The Committee has also recommended large scale usage of common and interoperable mobility cards by public across different transit options for which it is necessary to adopt common technical standards and a time bound road map to migrate existing systems also to common new standardised platform such as the NCMC. Further such mobility cards would be with low stored value without any KYC requirements. Since these are stored value cards, the RBI must provide guidelines on the liabilities in case of lost and stolen cards.

  • Enable wider use of NCMC

The Committee has recommended that the NCMC card usage be extended beyond mobility use cases, and it should be accepted at POS devices. A roadmap for migration of POS devices to accept the NCMC card may be put in place. 

  1. Regulatory Changes
  • Review all high-volume payment systems every 6 months

Keeping in mind the dynamic nature of the payments markets, and the high growth experienced, the committee has recommended that the BPSS conduct a half-yearly comprehensive review of all high-volume payment systems, including market dynamics, customer complaints, frauds, decline rates, and any other issues that may affect customers.

  • Facilitate First Level Regulators / Self-Regulatory Organizations

Keeping in mind, the continuous evolution of technology, and for the need to build regulatory capacity to regulate in this environment, the committee has recommended that the regulator facilitate the creation of an Self-Regulatory Organization (SRO) for the recently licensed NBFC Account Aggregators. This can serve as a blueprint for more SROs that may be created later in the area of digital payments. In order to effectively regulate the payment ecosystem, and build more regulatory capacity, the RBI must help create first level regulators, or SRO. SROs are industry organizations, with membership from the industry, but have an independent governance board.

  • Promote use of regulatory sandbox

With a view to encouraging innovation and developing solutions for customers who might otherwise be hard to serve, the committee has commended the RBI initiative to setup a regulatory sandbox, and recommended that mass market use cases be tested on a priority basis.

  • Consider investment in digital payment infrastructure for priority sector lending

With the objective of removing hurdles to the creation of digital payments infrastructure, the committee has recommended that lending for capital expenses towards digital payments infrastructure be allowed under priority sector lending.

  1. Simplify know-your-customer (KYC) / customer due diligence (CDD) processes

Noting the fact that there are various use cases, where the industry could comply with PMLA requirements without friction, the committee has encouraged the industry to innovate on the processes in the interest of the customer.

  1. Consider re-activating dormant wallets and small accounts

Keeping in mind that many wallets and small accounts may have become dormant due to KYC compliance deadlines, and that these wallets and small accounts may have been loaded only from KYC compliant accounts, the committee has recommended that these wallets and small accounts be considered for re-activation. 

  1. International expansion

With a view to easing remittances into India, and to help Indian travellers make payments abroad, the committee has recommended that NPCI put together an internationalization plan for Indian payment systems such as RuPay and BHIM UPI. This will further demonstrate that the technology is world class.
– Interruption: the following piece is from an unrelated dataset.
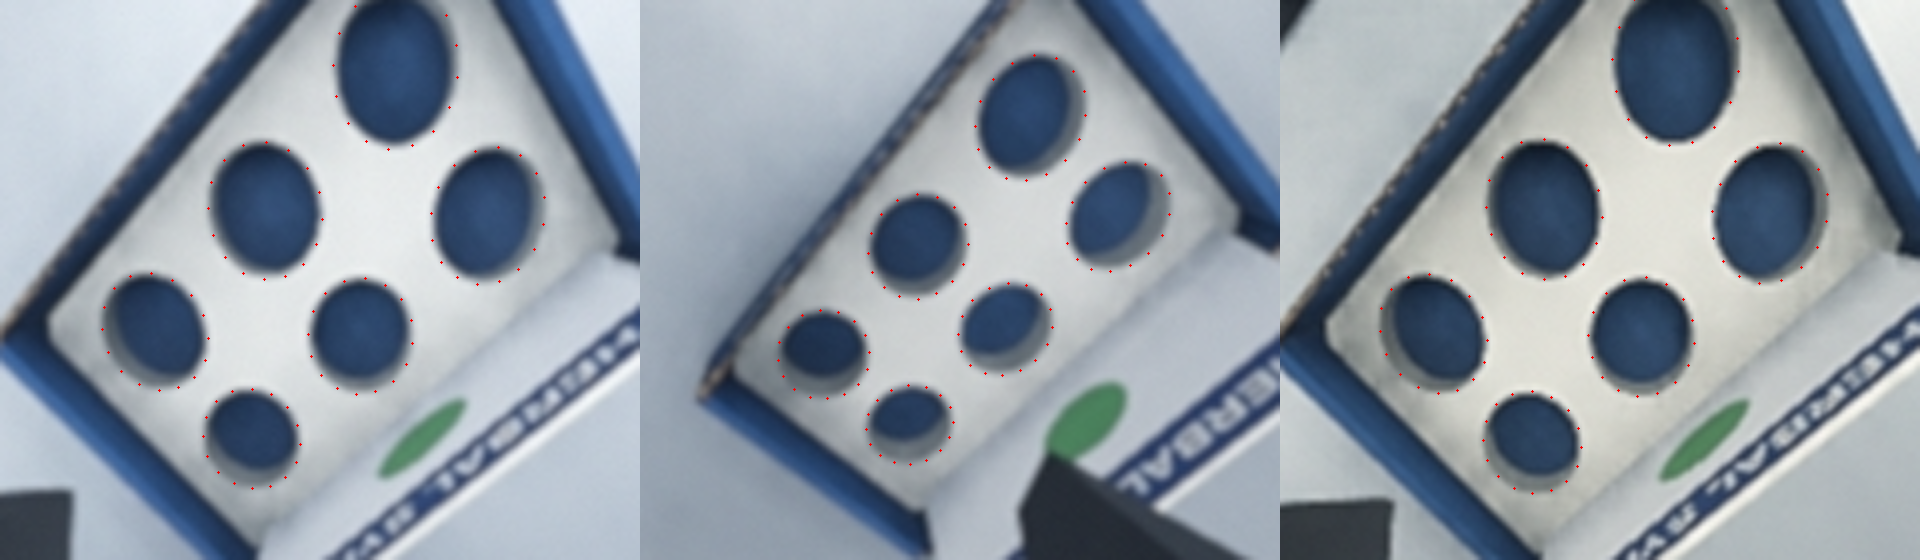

  1. Create a standing committee on digital payments at the SLBC

With a view to assess ground level situation and to provide immediate solutions of issues relating to financial Inclusion, the committee has recommended that each state level bankers’ committee (SLBC) should set up a standing committee on digital payments to further improve digitisation, especially at semi urban and rural centres. This standing committee under the leadership of the RBI representative may also investigate and provide quick solutions relating to aadhaar seeding in customer accounts.